跋章:Yesterday once more. 2004年9月5日(日)

夜明け カーテンを明けると、ドナウタワーが夜明けの街角に浮かんでいた。
今日、9:50の飛行機でウィーンからチューリッヒへ、そして日本へ戻る。
H1、H2氏に別れを告げ、一人だけ、先にユースを出ようとしたものの
カウンターのお兄ちゃんに言葉が通じず、急遽H2氏を叩き起こして、解説してもらうハメに・・・すまぬ。

ハンデルスカイ駅からSバーンに乗って20分。

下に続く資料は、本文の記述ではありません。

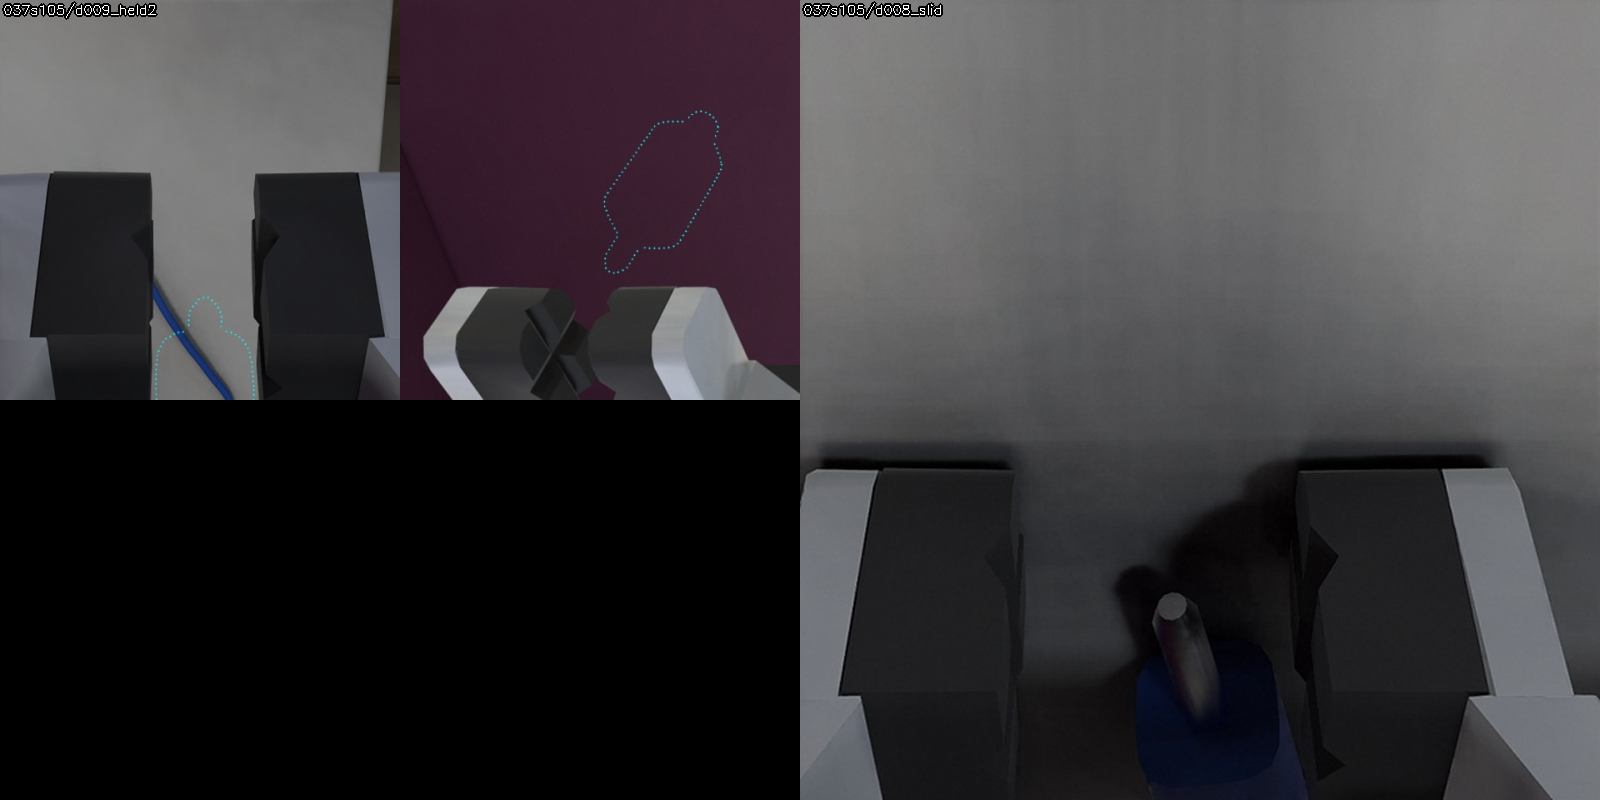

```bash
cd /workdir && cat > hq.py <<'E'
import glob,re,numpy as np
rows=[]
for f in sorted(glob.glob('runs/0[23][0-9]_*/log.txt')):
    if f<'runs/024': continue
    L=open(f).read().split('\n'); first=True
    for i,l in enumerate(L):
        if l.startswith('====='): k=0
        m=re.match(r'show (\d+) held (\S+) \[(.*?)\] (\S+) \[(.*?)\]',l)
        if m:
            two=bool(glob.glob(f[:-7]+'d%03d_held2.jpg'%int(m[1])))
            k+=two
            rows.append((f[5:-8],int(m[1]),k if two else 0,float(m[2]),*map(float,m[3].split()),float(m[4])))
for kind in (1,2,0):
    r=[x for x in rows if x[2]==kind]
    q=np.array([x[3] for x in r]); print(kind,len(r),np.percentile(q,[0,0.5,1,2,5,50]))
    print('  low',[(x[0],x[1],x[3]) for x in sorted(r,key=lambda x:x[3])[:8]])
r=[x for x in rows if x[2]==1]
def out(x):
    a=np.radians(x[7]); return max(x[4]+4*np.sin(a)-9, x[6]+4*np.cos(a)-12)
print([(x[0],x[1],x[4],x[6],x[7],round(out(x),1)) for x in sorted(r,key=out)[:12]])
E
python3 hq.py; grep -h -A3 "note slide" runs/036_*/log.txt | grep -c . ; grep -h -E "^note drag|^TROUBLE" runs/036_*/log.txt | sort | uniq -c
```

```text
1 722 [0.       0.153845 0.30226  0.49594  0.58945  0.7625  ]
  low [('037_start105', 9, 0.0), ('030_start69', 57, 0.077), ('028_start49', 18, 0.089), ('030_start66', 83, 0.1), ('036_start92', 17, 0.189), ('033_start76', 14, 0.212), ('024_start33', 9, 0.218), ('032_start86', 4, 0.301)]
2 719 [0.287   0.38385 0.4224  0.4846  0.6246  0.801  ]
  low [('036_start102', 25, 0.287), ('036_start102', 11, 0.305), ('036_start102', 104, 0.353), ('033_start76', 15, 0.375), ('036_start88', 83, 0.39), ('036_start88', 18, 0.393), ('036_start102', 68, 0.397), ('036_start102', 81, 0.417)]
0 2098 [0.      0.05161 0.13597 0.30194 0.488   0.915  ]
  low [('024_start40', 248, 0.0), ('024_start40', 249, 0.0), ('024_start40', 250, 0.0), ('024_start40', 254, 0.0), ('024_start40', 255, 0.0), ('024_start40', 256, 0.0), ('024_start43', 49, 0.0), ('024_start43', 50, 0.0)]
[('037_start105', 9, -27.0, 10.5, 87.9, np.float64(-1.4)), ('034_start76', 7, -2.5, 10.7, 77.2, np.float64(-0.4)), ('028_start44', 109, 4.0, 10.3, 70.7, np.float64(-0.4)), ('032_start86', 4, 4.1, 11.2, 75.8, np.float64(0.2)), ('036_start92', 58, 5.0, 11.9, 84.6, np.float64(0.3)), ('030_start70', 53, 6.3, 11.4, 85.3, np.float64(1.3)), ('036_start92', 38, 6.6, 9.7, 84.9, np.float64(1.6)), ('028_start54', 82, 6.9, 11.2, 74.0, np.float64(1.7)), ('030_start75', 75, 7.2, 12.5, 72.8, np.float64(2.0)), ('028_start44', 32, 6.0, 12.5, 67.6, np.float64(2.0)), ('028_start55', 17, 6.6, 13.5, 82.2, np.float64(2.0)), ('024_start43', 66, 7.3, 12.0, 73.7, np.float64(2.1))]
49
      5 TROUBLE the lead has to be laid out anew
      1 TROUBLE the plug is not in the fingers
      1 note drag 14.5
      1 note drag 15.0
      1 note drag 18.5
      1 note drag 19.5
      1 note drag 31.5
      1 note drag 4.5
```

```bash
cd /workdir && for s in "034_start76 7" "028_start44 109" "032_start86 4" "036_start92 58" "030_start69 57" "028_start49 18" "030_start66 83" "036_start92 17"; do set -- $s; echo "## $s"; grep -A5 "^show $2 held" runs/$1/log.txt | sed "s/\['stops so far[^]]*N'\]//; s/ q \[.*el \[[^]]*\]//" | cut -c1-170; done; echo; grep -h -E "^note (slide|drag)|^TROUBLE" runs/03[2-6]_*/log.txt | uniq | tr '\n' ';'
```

ウィーン空港駅に着いた。
そこは、既にウィーンの空気ではなかった。
どこにでもある、欧州の空港の景色である。

帰りの飛行機は1時間30分ほどで無事チューリッヒへ到着。
ターミナルビルも同じだったので、行きのようなトラブルもなく、
約1時間30分のトランジットの後、無事、成田行きのA320に乗り込んだ。

機内は、半分以上が日本人。もう、空気は日本である。
そして配られた朝日新聞電信版の記事で、ロシアの北オセチアで学校が占領されたことを知った。
今、この飛行機の真下で、悲惨な事件が起きている・・・。急に全てが現実に引き戻された様に感じる。



欧州の路面電車をほんの少しだけ垣間見た今回の旅。
しかし、それは常識を疑うキッカケを与えてくれた。

たとえば、私達は、路面電車と鉄道という概念を、単純に併用軌道と専用軌道という部分で分けがちである。
あるいは、走っている電車の形で、筑豊電鉄を路面電車に分類してみたりもする。
しかし、ドイツの電車は専用軌道だろうと併用軌道だろうと、ホームが低いため、
車輌の形で分類することはない。また専用軌道だから鉄道ということでもない。

そうではなくて、もっと機能的な面から、「電車」と「鉄道」を分類している。
電車は、市内とその郊外の旅客輸送を目的に、比較的短編成の電車で運ぶもの。
鉄道は、もっと重厚な軌条の上を、長距離・長編成の列車が高速で走りぬけるものである。

だから、日本の路面電車に限らず、地方電鉄の多くは、こちらでは同じ「電車」になるだろう。
カールスルーエのDB直通トラムを、福井鉄道や広電宮島線に例えるのは間違いで、誤解を招き易い。
(そもそも福井鉄道のような路線は多数存在する)。
北陸本線あたりに乗り入れて、はじめてカールスルーエのダイナミズムが理解されるのではないだろうか?

一方で、カールスルーエの直通用車輌は、ステップがついている以外は日本の私鉄中型車なみの大きさがある。
編成の長さも72m。
グリーンムーバやMOMOが山陽本線に乗り入れている姿を想像されると、これまたおかしくなってしまうのである。

次に、広い道路があるから路面電車が残れた・・というのが日本の常識である。
しかし、今回旅した街は、その限りではない。
路面電車の走る道は日本なみに狭いところが多かったが、交通量は総じて少ない。
これは、並行して作られた幹線道路と役割を分担しているからだろう。
その上で、幹線道路に敷設する場合はセンターリザベーションになっていることが多い。
広島や熊本中心地のような光景は、実はあまり存在していないのである。

それでも、クルマの往来をシャットアウトしてスムーズに走れるように
殆どを専用軌道化したのが、シュタットバーンであり、本来のLRTである。
だから、日本のLRTは、広島電鉄でも京阪京津線でもない。
静岡鉄道静清線であり遠州鉄道西鹿島線であり、そして東急池上線であるはずだ。

また、街の賑わいについても、いろいろ思うことがあるだろう。
その華やかさに驚くと同時に、日本と雰囲気も構造的にもまるで違うことを思わずにいられない。

つまり、日本人の概念と常識、そして欧州に抱く憧れは、
ドイツの概念と常識、そしてその実態と全く合致していないのである。
翻訳をもとに、うわべだけの共通項を探しても、なんの意味もない。
一旦、全ての概念をリセットしない限り、ドイツの街に路面電車が走る真意は掴めない。

私は、日本の路面電車復活の動きを歓迎しつつも、なにか強烈な違和感を持って見ていた。
それが何故なのか、少しだけだが理解できたように思う。


翼 長い夜のシベリアを抜けると、いつのまにか日本海の朝だった。
もう成田は目の前である。
ふと、ヘッドホーンから流れてきたのは、カーペンターズのYesterday once moreだった。

あのドイツの街や電車のように、
日本でも地方都市の中心地と、それに関わる交通機関が蘇る日を思ってみた。
それを信じたい気持ちと、前よりも更なる壁の高さを感じつつ・・・・。